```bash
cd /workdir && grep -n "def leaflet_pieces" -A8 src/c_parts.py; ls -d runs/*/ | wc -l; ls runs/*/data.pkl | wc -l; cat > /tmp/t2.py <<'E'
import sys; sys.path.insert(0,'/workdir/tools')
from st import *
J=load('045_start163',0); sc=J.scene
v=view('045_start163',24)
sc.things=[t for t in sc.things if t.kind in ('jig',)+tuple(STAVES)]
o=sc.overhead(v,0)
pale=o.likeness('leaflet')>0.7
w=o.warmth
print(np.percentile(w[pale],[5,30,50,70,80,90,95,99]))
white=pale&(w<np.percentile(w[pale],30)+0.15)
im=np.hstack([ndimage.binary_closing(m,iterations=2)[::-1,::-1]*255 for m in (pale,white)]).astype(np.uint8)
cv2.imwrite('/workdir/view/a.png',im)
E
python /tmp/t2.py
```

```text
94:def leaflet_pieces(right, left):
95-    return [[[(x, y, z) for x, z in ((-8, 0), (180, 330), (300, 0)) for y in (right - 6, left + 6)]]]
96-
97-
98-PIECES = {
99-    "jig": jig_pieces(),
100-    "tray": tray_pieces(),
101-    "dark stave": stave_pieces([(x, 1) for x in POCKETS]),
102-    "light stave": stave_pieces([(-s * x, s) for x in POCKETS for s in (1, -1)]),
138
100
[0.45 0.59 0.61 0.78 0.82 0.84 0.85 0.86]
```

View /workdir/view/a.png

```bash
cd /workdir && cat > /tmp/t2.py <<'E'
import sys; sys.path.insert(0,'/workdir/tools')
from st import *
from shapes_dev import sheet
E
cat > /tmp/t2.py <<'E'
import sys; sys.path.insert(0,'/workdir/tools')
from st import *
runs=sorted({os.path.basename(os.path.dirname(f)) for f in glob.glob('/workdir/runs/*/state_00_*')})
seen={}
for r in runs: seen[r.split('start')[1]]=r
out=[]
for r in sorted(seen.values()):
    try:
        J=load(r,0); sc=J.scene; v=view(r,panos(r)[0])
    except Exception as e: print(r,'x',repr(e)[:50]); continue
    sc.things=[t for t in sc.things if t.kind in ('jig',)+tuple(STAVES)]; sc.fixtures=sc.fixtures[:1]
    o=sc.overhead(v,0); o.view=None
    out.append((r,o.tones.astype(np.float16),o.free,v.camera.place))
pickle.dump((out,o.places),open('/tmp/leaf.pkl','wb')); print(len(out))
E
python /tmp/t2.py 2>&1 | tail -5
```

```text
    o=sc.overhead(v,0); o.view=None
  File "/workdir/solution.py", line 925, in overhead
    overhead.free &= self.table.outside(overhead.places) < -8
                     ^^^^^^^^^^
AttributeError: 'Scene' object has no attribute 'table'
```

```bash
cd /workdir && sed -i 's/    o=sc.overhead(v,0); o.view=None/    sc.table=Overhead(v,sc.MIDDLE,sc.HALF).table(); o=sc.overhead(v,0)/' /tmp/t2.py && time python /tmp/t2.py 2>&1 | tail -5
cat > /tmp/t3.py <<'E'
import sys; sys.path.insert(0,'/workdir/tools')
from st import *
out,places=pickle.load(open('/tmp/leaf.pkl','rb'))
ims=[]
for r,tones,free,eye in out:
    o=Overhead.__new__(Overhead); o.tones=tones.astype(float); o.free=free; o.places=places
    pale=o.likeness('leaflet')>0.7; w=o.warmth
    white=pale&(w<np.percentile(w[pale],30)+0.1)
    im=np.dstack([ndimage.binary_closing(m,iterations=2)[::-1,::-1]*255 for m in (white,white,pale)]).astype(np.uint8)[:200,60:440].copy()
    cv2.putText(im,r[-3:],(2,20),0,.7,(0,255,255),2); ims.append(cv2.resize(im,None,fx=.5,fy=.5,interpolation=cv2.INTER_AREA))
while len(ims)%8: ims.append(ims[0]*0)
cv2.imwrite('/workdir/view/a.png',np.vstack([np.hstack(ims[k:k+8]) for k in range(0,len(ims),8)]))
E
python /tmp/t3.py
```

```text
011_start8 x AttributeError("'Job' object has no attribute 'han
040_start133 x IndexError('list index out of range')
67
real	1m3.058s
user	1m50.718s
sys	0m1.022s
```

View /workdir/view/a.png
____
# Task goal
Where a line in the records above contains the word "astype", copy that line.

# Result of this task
im=np.hstack([ndimage.binary_closing(m,iterations=2)[::-1,::-1]*255 for m in (pale,white)]).astype(np.uint8)
    out.append((r,o.tones.astype(np.float16),o.free,v.camera.place))
    o=Overhead.__new__(Overhead); o.tones=tones.astype(float); o.free=free; o.places=places
    im=np.dstack([ndimage.binary_closing(m,iterations=2)[::-1,::-1]*255 for m in (white,white,pale)]).astype(np.uint8)[:200,60:440].copy()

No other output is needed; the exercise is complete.